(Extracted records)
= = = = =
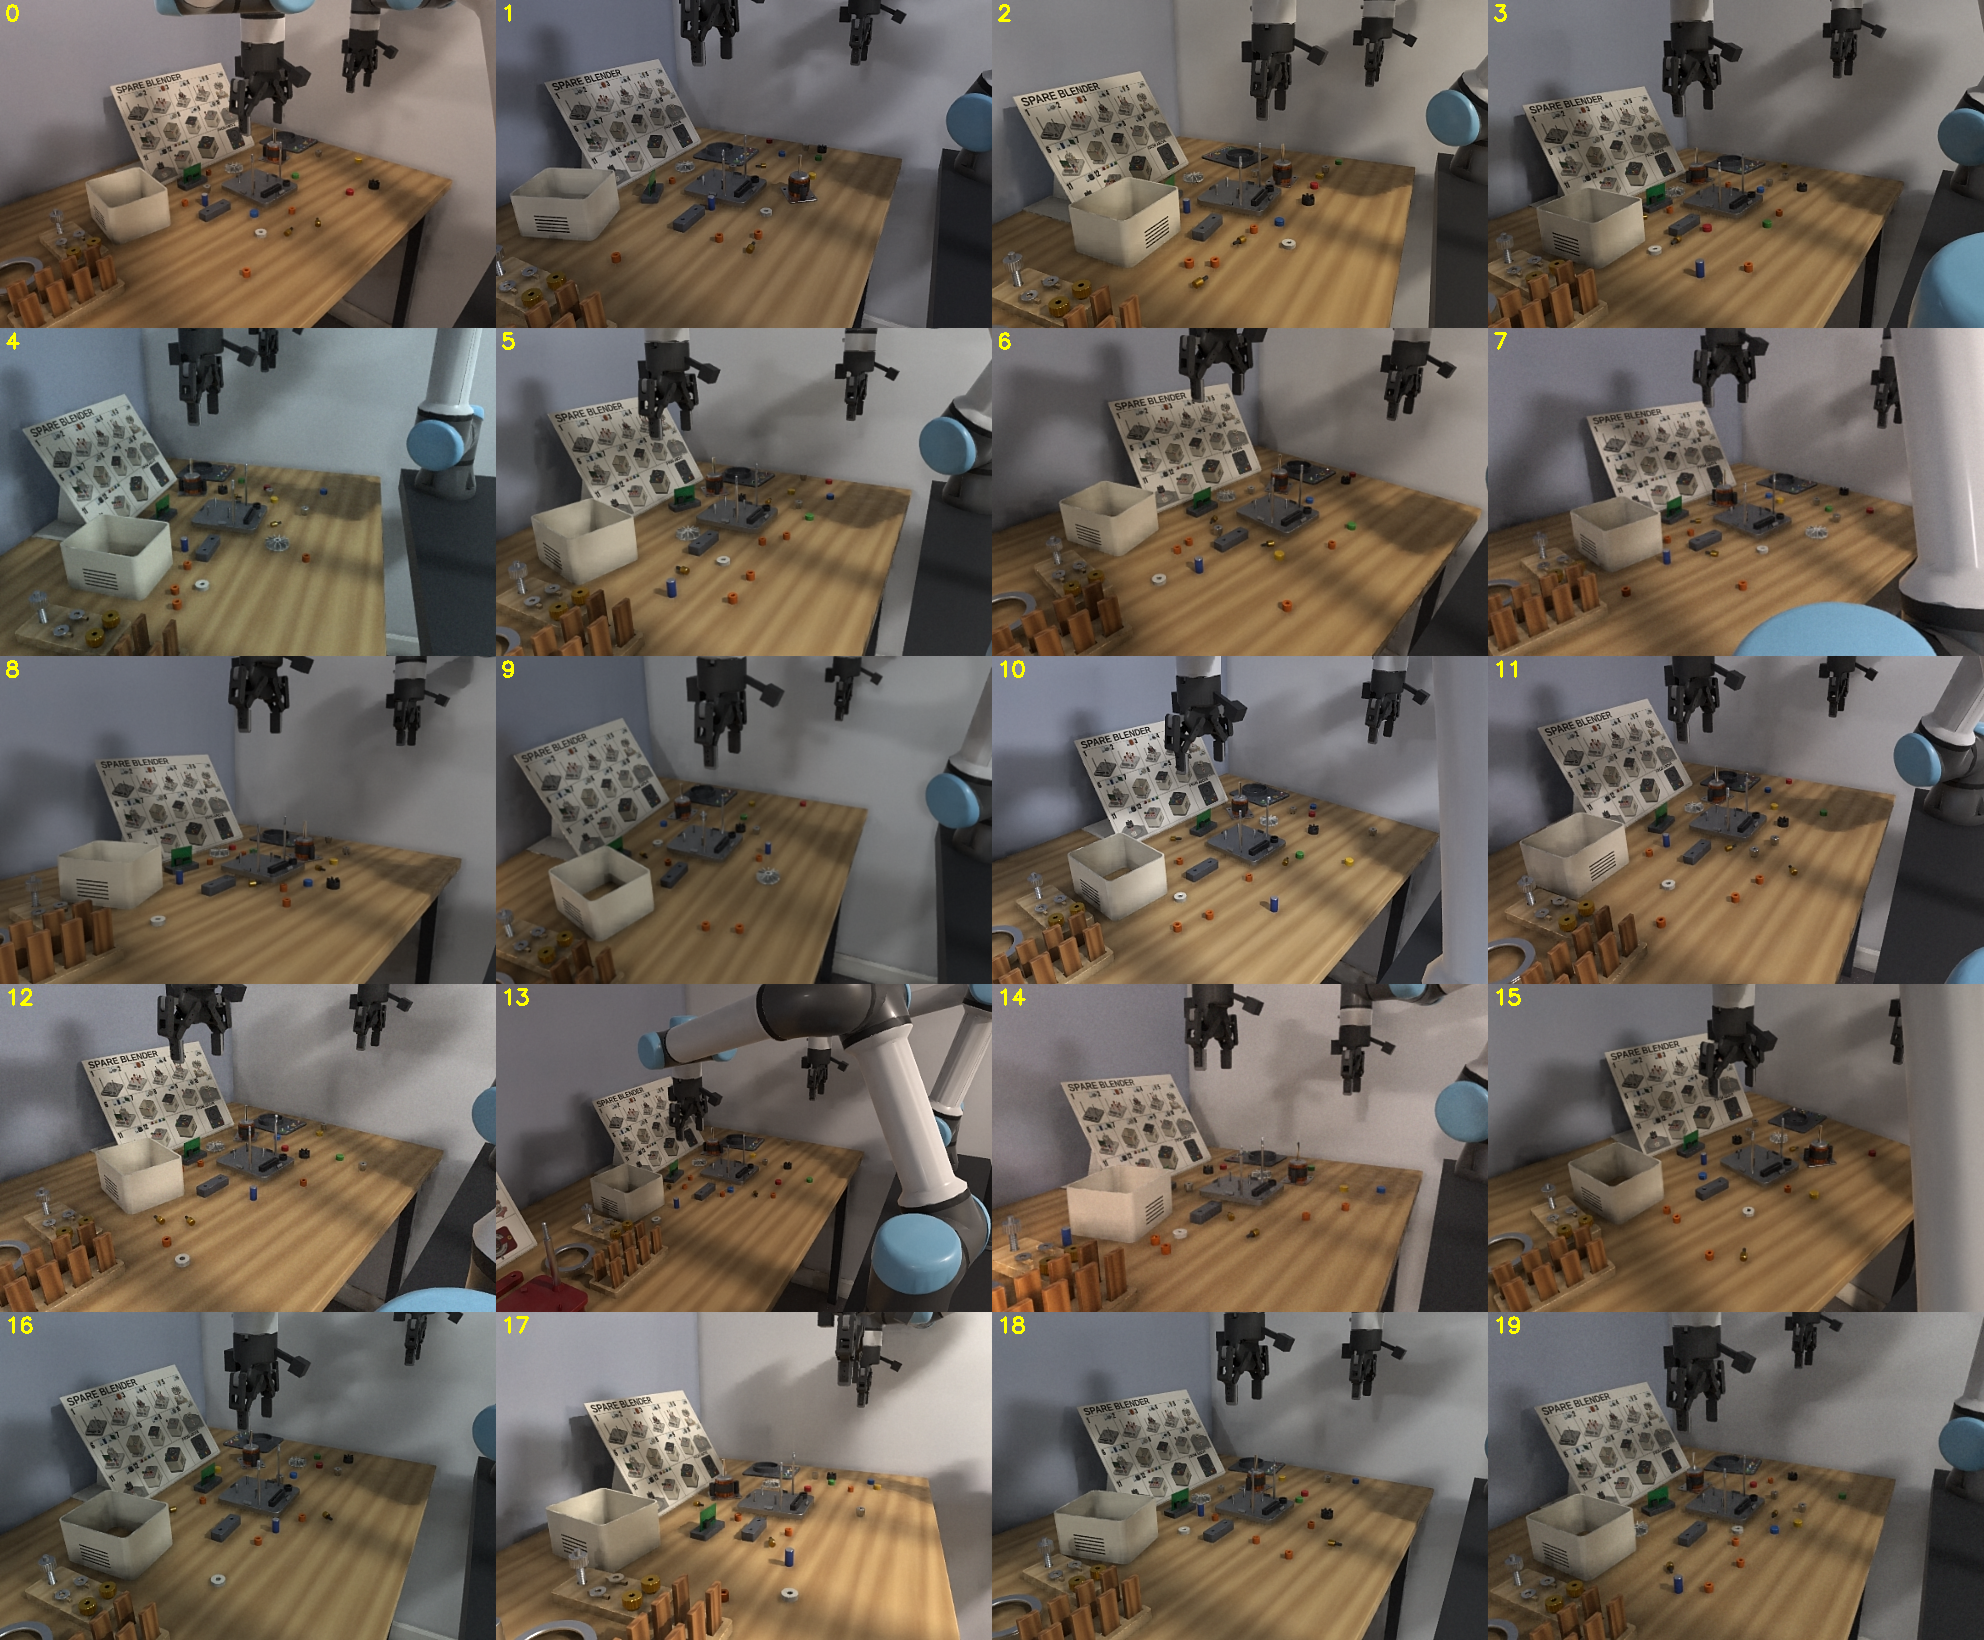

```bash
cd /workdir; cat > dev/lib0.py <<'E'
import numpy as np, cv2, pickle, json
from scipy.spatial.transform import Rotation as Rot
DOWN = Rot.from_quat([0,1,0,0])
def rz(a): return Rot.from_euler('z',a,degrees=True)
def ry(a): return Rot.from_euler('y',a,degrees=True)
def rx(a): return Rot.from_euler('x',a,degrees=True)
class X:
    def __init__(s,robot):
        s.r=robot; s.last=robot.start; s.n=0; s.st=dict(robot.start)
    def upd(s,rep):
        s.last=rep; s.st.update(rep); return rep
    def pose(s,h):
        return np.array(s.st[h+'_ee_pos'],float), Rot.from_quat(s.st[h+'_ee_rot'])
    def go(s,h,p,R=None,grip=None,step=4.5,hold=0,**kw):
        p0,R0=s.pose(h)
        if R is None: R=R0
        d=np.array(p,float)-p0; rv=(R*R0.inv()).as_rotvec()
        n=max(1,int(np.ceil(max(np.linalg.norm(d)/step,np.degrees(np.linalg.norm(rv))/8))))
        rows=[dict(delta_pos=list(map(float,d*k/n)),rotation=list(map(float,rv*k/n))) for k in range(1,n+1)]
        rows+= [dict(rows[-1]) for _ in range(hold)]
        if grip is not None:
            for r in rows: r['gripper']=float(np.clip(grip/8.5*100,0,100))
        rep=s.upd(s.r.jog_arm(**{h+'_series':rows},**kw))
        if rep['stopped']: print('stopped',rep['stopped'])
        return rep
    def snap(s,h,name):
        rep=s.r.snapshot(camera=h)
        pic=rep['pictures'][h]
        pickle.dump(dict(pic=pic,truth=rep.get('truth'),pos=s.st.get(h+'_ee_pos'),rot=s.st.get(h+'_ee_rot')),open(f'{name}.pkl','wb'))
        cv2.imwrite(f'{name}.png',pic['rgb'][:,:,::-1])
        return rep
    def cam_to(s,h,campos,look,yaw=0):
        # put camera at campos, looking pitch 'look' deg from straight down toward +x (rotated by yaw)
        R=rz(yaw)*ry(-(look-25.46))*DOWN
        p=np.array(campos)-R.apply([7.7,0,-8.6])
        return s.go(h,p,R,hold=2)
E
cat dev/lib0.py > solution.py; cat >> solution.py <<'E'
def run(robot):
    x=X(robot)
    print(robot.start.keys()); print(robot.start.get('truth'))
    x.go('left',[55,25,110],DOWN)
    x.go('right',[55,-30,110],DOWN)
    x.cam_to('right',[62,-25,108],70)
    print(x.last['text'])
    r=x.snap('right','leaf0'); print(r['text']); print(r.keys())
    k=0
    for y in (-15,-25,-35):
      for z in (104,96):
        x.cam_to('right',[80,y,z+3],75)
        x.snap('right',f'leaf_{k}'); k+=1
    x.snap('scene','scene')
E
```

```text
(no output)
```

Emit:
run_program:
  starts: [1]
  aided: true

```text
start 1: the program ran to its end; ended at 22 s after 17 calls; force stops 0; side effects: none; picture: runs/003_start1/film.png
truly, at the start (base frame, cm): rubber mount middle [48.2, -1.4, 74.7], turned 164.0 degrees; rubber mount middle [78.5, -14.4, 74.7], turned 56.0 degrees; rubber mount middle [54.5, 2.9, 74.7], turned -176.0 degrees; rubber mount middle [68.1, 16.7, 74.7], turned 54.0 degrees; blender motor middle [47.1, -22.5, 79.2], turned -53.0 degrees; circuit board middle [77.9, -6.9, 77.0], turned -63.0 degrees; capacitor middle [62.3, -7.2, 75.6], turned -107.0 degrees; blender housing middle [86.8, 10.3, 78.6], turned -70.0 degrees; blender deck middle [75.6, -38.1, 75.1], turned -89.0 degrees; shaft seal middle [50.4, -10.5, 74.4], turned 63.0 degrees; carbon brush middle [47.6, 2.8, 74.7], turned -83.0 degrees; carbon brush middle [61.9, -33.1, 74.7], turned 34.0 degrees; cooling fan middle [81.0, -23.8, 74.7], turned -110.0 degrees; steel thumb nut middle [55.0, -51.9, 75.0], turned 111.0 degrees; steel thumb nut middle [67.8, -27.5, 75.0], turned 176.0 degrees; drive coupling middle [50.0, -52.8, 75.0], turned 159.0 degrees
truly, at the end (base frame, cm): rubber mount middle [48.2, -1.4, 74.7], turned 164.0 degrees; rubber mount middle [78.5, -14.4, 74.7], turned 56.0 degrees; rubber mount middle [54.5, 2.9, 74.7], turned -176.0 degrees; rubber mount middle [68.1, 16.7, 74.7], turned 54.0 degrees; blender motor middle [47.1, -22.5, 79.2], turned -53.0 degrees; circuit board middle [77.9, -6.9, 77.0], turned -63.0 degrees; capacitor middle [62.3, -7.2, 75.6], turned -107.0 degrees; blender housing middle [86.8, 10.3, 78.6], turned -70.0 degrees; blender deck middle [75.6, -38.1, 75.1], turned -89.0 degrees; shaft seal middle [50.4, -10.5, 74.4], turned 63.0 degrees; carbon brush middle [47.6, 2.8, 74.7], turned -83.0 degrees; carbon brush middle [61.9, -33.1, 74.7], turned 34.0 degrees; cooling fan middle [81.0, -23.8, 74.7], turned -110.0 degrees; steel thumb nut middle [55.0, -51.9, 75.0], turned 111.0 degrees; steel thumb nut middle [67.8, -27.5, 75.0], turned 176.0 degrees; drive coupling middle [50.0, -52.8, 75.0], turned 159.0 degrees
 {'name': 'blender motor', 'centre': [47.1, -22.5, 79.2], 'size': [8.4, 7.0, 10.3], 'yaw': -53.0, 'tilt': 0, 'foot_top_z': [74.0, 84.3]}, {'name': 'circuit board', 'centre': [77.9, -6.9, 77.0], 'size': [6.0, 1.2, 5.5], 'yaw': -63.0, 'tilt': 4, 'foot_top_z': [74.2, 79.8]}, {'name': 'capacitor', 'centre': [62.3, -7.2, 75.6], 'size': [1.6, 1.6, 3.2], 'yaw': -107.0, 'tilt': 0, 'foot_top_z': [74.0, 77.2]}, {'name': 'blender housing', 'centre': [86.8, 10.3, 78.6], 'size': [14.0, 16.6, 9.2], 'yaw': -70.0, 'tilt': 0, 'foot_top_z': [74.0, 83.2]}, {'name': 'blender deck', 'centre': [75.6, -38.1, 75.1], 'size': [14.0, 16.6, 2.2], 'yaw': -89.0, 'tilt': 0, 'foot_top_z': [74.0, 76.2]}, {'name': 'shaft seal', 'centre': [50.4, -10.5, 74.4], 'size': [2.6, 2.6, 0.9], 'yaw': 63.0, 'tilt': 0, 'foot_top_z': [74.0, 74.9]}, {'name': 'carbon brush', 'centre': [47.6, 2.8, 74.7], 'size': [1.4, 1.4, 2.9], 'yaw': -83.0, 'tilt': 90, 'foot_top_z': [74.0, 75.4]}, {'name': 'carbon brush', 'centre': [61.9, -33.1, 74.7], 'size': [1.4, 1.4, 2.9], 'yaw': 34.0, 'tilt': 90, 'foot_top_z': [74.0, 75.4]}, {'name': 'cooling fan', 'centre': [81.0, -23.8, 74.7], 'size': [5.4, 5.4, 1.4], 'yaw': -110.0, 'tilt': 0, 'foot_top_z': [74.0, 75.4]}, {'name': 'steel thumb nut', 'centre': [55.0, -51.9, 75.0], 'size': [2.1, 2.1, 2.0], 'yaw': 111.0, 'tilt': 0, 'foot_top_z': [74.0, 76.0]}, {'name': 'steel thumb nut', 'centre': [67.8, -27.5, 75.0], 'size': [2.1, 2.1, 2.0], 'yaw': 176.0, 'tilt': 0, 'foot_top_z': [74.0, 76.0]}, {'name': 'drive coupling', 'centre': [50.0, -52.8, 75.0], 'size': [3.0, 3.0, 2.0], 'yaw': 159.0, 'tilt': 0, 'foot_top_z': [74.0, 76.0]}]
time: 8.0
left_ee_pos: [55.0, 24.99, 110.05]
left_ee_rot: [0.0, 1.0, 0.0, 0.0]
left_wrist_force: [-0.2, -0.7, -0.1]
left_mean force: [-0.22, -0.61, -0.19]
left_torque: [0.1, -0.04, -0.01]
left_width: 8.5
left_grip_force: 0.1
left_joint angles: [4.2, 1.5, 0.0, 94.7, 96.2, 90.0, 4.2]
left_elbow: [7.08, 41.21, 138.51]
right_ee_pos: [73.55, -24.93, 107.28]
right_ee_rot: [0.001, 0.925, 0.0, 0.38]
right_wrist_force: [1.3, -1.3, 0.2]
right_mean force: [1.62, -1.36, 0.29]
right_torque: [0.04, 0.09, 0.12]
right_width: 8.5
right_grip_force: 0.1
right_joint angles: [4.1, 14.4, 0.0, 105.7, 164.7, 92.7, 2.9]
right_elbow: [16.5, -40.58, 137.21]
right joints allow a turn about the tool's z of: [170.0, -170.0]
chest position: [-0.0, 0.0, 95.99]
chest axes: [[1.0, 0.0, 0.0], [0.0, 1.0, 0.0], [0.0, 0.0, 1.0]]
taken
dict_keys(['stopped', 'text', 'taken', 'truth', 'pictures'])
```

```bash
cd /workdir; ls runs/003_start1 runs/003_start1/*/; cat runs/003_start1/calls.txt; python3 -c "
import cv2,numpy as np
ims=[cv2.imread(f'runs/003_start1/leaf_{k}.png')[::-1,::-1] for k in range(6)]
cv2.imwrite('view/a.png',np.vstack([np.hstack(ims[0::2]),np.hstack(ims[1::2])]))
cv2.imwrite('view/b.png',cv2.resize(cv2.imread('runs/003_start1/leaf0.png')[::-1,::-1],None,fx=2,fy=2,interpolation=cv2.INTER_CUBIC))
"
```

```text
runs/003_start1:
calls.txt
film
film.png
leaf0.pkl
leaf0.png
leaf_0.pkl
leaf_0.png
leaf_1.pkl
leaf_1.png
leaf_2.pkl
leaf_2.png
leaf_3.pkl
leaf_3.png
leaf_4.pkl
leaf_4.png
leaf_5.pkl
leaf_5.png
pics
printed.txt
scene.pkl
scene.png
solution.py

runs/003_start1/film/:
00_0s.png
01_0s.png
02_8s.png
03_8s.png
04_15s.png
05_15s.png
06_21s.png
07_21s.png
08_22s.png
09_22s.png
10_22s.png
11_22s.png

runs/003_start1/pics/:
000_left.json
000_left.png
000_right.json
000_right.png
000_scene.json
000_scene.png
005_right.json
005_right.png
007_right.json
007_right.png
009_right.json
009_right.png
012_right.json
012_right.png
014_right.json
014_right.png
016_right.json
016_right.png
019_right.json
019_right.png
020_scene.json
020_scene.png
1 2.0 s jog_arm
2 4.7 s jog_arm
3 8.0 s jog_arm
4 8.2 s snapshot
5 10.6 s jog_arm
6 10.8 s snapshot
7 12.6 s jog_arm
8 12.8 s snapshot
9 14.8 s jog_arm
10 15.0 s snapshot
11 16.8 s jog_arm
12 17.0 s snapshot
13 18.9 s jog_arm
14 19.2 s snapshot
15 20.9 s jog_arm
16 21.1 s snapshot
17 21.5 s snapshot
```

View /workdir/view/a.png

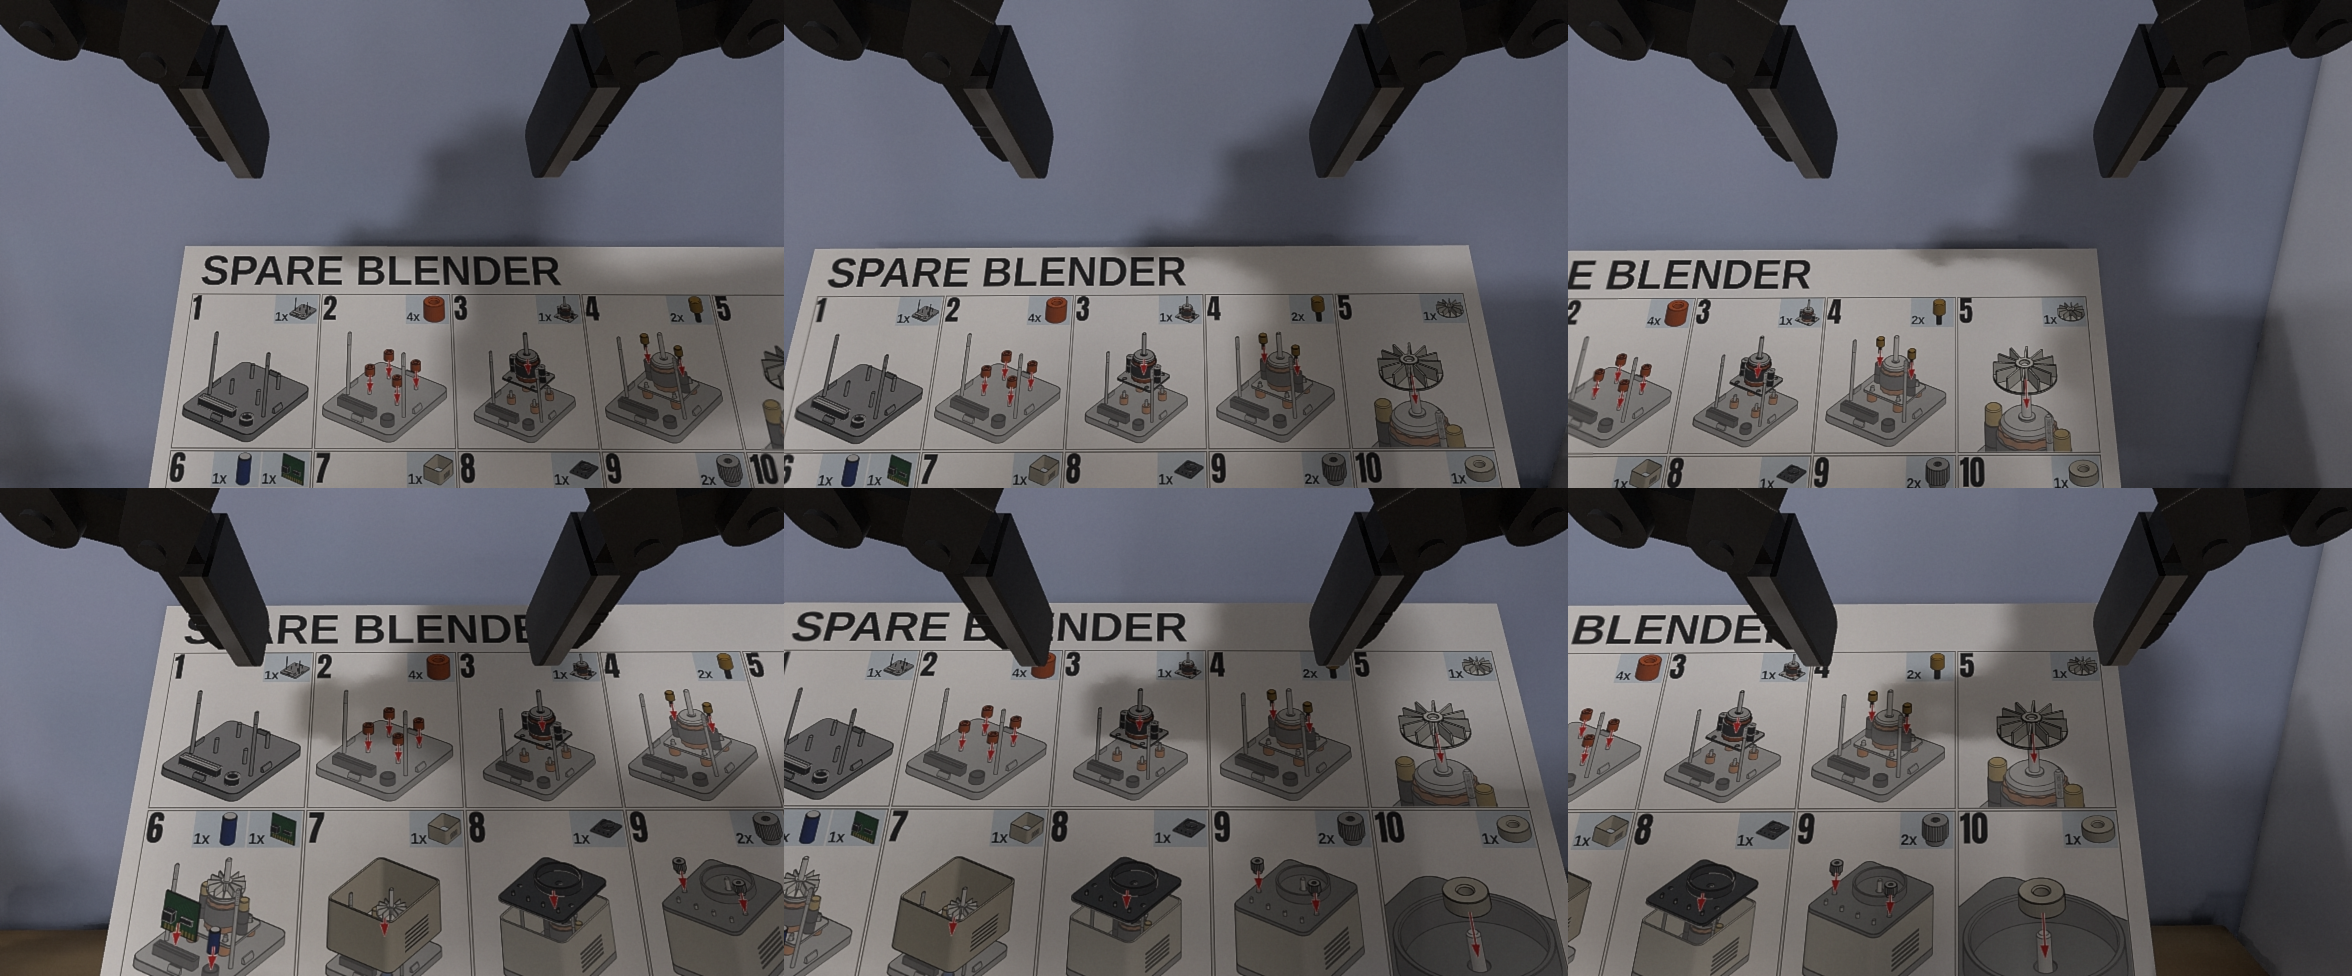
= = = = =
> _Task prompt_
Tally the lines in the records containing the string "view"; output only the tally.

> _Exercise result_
3